Here's a way to get yields of 6% or more from oil and natural gas (and maybe some growth, too) without having to worry about which way energy prices are headed. Pipeline operators, organized mainly as master limited partnerships, are reliable dividend payers that offer a bonus of regular payout increases.

Pipeline operators charge a regulated toll to move commodities from one point to another. Unlike the old phone and electric monopolies, though, pipelines face competition. A lot of new projects are in the works (maybe too many) to move natural gas from Texas, western states and Canada to hub terminals in or near major cities and to connect with coastal refineries and liquefied-natural-gas terminals. Low interest rates help this industry because it takes billions of dollars to build and maintain these networks.

Traditionally, pipeline MLPs yield about two percentage points more than Treasury bonds and also offer appreciation potential. But it's the cash payouts that determine the share prices. Treasury yields are sure to rise, so it's important to choose pipelines with a long history of substantial dividend increases. Shares of pipeline MLPs that consistently boost payouts should hold up well in a rising-interest-rate environment (otherwise, share prices are likely to fall to maintain their normal yield advantage over Treasuries).

Solid, established operators include Enterprise Products Partners (EPD), Kinder Morgan Energy (KMP), Magellan Midstream Partners (MMP), and Plains All American Pipeline (PAA). All have long histories of boosting their payouts and all currently yield 6% to 8%. A tip: Don't own MLP shares inside an IRA. There are potentially nasty tax consequences.

Emerging-market bonds

The days of double-digit yields and steady price appreciation from bonds issued in developing nations are gone. As ratings agencies have upgraded emerging economies and investors have poured money into their bonds, yields have shrunk dramatically. But bonds from Brazil, China, India, Indonesia, Mexico and Russia, to name a few, are still sources of superior income and provide diversification benefits to boot. And the countries are far stronger than they were in the 1980s and '90s, substantially reducing the possibility of default. In a sign of the times, Standard & Poor's recently upgraded Brazil's debt to investment-grade status.
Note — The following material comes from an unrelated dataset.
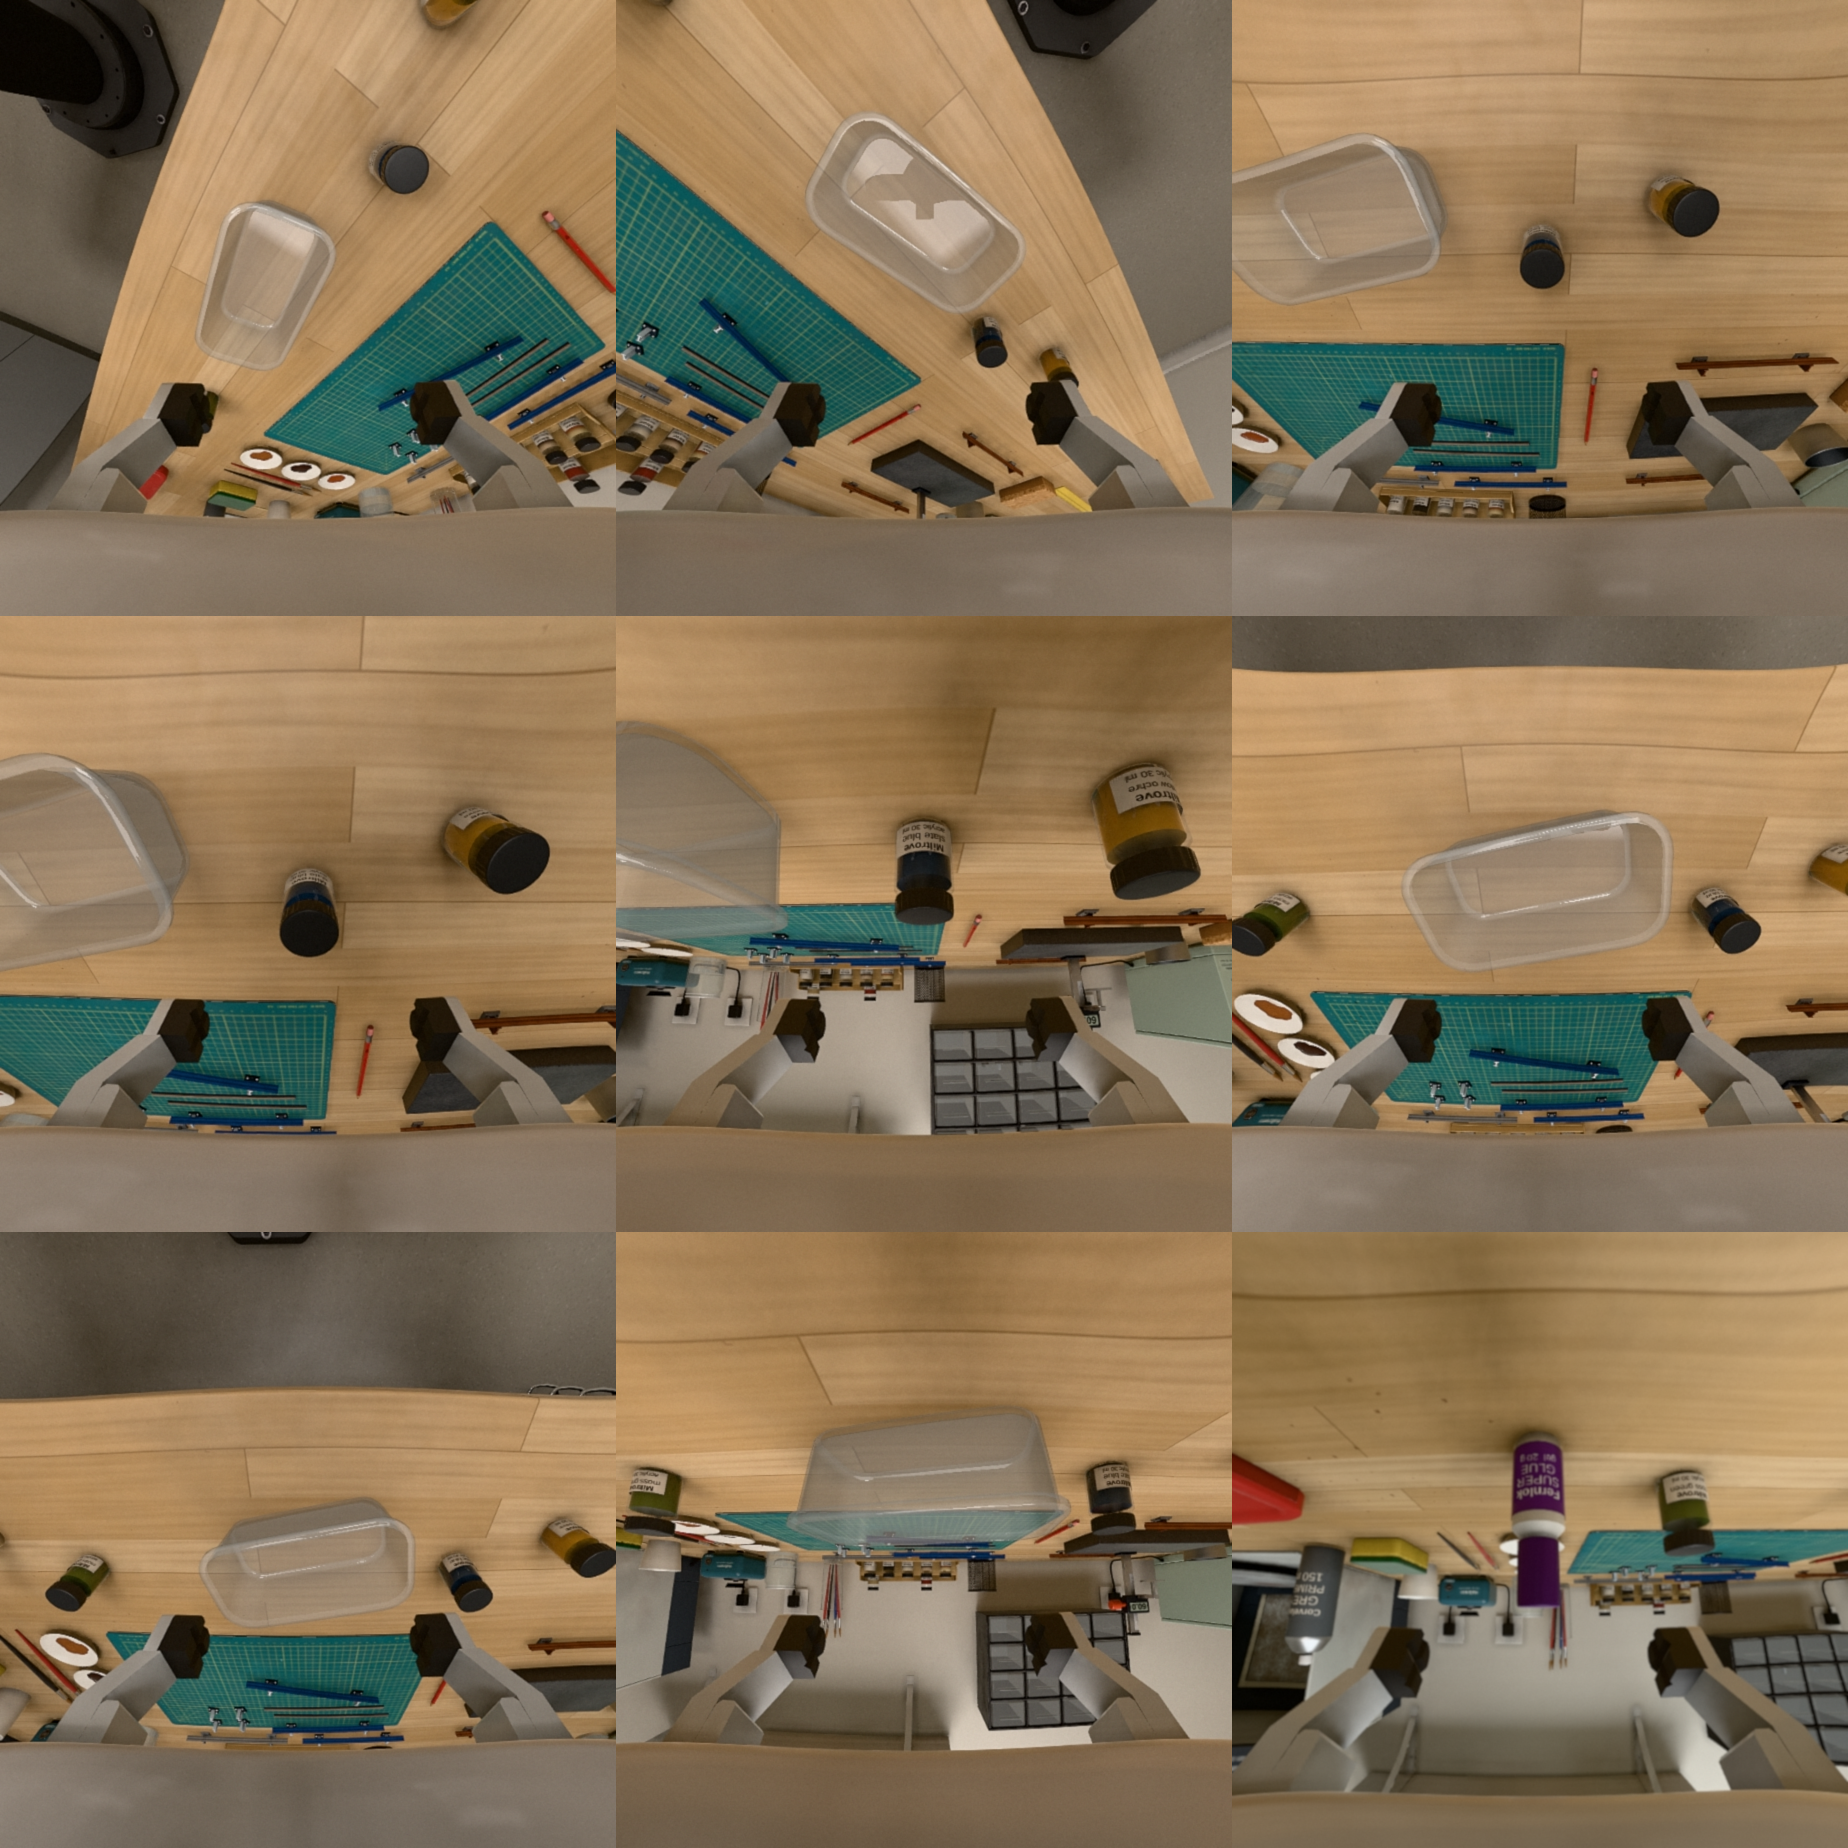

Rising commodity prices, a headache for most Americans, have been a blessing for many emerging nations. For instance, Brazil, Mexico, Russia and Venezuela are big oil producers. A crash in oil prices would hurt their economies and would likely put pressure on their bonds.

For most people, funds make the most sense for investing in these esoteric bonds. Expenses tend to be high in this category, reducing yields, but longtime standby Fidelity New Markets Income (FNMIX) charges a reasonable 0.88% a year and pays 5.9%. Despite a horrendous 22% loss in 1998, the fund has returned 11% annualized over the past ten years. PIMCO Emerging Markets Bond D (PEMDX) is nearly as good a choice, although its expenses (1.25% annually) are higher and the yield (5.2%) is a little lower. The fund's older Class A shares (PAEMX), which levy a sales charge, have returned 13% annualized over the past decade.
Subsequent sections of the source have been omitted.